CRISIL Ratings has reaffirmed its ‘CRISIL AA/Stable/CRISIL A1+’ ratings on the bank loan facilities of Udaipur Cement Works Ltd (UCWL).

 

The ratings continue to reflect the strategic importance of UCWL to JK Lakshmi Cement Ltd (JKLC; CRISIL AA/Stable/CRISIL A1+') and the strong support from JKLC. The ratings also factor in UCWL's improved market position with commissioning of 2.5 million tonne per annum (MTPA) brownfield grinding capacity along with 1.5 MTPA clinker capacity, and its high financial flexibility.
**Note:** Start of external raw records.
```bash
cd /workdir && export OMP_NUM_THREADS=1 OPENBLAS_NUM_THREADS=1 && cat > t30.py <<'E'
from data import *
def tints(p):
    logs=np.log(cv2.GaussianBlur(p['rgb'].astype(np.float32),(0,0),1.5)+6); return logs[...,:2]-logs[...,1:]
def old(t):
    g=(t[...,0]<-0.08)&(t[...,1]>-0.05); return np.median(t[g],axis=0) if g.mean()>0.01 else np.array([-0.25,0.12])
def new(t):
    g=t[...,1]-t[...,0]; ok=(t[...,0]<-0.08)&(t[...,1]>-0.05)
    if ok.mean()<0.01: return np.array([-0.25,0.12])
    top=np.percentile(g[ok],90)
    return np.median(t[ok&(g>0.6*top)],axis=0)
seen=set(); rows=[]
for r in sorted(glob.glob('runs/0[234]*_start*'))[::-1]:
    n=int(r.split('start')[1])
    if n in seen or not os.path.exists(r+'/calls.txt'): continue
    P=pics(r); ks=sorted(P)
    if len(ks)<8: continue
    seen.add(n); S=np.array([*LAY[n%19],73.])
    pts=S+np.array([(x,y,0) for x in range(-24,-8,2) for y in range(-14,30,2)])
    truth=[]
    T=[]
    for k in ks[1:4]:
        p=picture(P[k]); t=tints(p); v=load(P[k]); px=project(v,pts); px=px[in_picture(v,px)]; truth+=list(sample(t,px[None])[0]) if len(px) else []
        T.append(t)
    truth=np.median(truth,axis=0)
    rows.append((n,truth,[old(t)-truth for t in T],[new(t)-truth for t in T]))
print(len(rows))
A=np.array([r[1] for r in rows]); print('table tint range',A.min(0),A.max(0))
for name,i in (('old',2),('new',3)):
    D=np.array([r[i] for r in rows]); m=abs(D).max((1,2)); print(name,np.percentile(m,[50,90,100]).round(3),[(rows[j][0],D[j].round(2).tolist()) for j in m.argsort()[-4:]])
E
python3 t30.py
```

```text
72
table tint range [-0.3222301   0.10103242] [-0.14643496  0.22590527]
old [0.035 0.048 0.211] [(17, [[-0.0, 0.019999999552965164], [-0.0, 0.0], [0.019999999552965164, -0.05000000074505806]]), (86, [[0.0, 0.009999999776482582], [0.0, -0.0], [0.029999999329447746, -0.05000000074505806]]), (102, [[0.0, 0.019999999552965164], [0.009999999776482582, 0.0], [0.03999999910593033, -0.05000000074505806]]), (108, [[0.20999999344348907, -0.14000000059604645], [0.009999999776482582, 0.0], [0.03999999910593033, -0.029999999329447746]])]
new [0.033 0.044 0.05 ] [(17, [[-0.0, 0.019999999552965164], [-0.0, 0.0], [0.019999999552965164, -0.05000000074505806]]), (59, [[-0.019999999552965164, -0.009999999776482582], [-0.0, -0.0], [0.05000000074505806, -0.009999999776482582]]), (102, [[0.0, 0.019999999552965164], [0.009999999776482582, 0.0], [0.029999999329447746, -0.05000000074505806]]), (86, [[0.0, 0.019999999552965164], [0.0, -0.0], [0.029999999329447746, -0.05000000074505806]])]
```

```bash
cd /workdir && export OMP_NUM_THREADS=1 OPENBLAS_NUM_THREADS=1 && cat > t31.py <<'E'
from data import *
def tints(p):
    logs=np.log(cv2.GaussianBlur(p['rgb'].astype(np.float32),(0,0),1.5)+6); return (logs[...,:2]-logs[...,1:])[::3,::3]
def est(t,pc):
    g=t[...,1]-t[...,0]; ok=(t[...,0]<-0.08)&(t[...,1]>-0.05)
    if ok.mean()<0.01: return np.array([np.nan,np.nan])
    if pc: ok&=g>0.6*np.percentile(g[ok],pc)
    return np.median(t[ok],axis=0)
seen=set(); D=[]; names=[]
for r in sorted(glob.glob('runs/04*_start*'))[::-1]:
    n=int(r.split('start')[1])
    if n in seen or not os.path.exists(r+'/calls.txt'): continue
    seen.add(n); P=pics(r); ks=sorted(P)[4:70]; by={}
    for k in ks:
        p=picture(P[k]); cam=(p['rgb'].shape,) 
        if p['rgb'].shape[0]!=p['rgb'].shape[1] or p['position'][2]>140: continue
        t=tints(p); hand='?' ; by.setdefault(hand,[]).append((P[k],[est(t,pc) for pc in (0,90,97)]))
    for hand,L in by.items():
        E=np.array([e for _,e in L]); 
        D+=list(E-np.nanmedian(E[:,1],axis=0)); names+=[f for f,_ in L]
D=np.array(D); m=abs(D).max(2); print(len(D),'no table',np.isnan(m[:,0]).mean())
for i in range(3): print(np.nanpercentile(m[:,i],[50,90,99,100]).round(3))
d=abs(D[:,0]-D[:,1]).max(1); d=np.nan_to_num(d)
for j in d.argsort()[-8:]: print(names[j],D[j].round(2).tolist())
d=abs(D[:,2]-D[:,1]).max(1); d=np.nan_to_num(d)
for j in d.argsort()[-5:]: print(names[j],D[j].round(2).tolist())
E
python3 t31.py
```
These strengths are partially offset by average debt protection metrics and susceptibility to volatility in input costs and cyclicality in the cement industry.

 

UCWL’s operating income increased 13% in fiscal 2024 on-year owing to increase in sales volume while realisation declined. Profitability, as measured by earnings before interest, tax, depreciation and amortisation (Ebitda) per tonne, increased to Rs 747 (from Rs 685 in fiscal 2023) owing to decrease in input costs, especially power and fuel costs, which was partially offset by reduction in realisation.

 

For the first six months in fiscal 2025, operating income increased 31.2% on-year owing to incremental sales volume from the newly commissioned integrated cement facility even as realisation declined. The lower realisation led to moderation in Ebitda per tonne to Rs 478 per tonne (from Rs 621 in the first half of fiscal 2024). Accordingly, profitability will remain marginally lower than in fiscal 2024 with healthy improvement expected from fiscal 2026.

 

Financial leverage improved, as indicated by the decline in the net debt to Ebitda ratio to 5.8 times as on March 31, 2024, from 7.9 times a year earlier, because of better profitability and stable net debt with the company utilising rights issue proceeds to fund capital expenditure (capex). With additional debt drawn to fund the balance capex for brownfield expansion of 2.5 MTPA grinding capacity and 1.5 MTPA clinker unit, and lower profitability, the net debt to Ebitda ratio is expected to increase in the near term. The ratio will improve over the medium term with recovery in profitability and scheduled repayment of debt.

Analytical Approach

CRISIL Ratings has considered the standalone business and financial risk profiles of UCWL.

 

CRISIL Ratings has applied its parent notch-up framework to factor in the support available to UCWL from its parent, JKLC, as the companies have operational and financial linkages, and common management.

 

CRISIL Ratings has treated outstanding preference shares, both cumulative redeemable preference shares and optionally convertible cumulative redeemable preference shares, as equity due to vested options to convert the preference shares to equity and long tenure of 18-20 years in case of redemption.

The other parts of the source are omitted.